Saturday, March 28, 1998

Two Months at the MTC

There are ten whole days until I leave for Spain. I'm excited and scared and happy and sad. I will miss my teachers and district like crazy. I like the comfort of being in a familiar place with people I know. Just thinking about Spain gets me excited. I'm not excited for the first few months of adjustment, though. I know it will be hard and I'm trying to brace myself for that, but I just want to love it immediately and enjoy myself 100% for the next 16 months. I'm aware of the change that I've seen in myself and other district members the last 2 months, and I know it's because it was hard that we were able to learn, but I hate hard things. They scare me. I need to adjust my attitude so that I feel excited by a challenge, but I'm not right now. I'm scared. My Sharing the Gospel teacher (Brother Bott-BYU) told us that when we're discouraged to write an upbeat letter to someone and then save it and read it. Well, I'm not discouraged today, but I'm in the mood to write, so I'll write one to myself now and see if I like it in a few months.

Dear Hermana Simper:
What an experience it's been so far. I've only been in the MTC for 2 months and I've learned so much! I’ve felt almost every emotion: excitement, uncertainty, fear, doubt, depression, hope, the Spirit, reassurance, loneliness, frustration, love, pride, peace, happy, content, failure, success, boredom, energy, enthusiasm, understanding, friendship, sympathy, faith, missionary highs and lows. When I've had hard times, it's helped me to say to myself, “These are temporary and normal feelings I'm having. Do I feel this way because I've offended God, or is this a test to help me grow?” If I'm sincerely striving for the companionship of the Holy Ghost, I need to look the challenge in the eye and challenge it to a duel. Then with all sincerity and humility, pray and ask Heavenly Father to give me strength to get through the afflictions I'm experiencing. (Alma 31:31, 17:11, 26:27) Alma 31:31 talks about asking God to grant you strength to bear afflictions and 26:27 talks about how it's tempting to turn back and quit. I have felt as if my afflictions and depression would never end and I wanted to quit many, many times. I think I spent the first 3-5 weeks trying to figure out how to get out of this place. I truly hated it here. But I can honestly say now that I love the MTC and have learned so much that I never could have learned if I hadn't come. I would feel cheated if for some reason I couldn't go on my mission at this point.
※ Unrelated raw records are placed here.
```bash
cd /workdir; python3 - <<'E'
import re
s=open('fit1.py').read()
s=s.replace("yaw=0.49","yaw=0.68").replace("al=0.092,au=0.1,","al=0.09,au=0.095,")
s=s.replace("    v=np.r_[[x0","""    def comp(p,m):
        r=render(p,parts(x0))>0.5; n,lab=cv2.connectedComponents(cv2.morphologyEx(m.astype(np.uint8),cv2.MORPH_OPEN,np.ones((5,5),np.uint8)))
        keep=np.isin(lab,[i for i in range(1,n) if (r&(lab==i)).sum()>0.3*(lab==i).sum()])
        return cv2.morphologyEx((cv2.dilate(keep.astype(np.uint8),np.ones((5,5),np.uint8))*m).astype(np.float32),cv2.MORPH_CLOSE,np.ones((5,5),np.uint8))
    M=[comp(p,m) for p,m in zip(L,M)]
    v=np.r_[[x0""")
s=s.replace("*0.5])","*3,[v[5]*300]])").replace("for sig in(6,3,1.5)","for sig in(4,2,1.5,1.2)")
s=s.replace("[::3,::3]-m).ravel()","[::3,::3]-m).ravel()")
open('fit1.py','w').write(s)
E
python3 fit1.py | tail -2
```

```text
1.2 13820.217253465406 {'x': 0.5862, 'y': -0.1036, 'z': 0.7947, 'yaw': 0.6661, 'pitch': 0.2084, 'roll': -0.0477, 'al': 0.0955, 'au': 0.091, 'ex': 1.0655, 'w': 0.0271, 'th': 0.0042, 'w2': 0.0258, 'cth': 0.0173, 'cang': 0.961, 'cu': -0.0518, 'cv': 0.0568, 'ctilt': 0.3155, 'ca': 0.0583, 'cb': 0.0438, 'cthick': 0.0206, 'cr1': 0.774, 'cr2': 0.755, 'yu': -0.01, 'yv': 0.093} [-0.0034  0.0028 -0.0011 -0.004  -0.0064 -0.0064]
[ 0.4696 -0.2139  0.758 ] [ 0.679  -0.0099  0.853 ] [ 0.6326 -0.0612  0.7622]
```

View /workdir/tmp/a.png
I want to serve with all my heart and I want to come home with honor, unashamed, having fought a good fight.
 It snowed while I was at the MTC. This was a P-day, on the way back from starting laundry.
 This guy worked in the cafeteria. We called him the cafeteria Nazi because he would demand your order long before you got to the front of the line, helping the food lines go quickly.
 This was another friend from BYU, but I can't remember his name.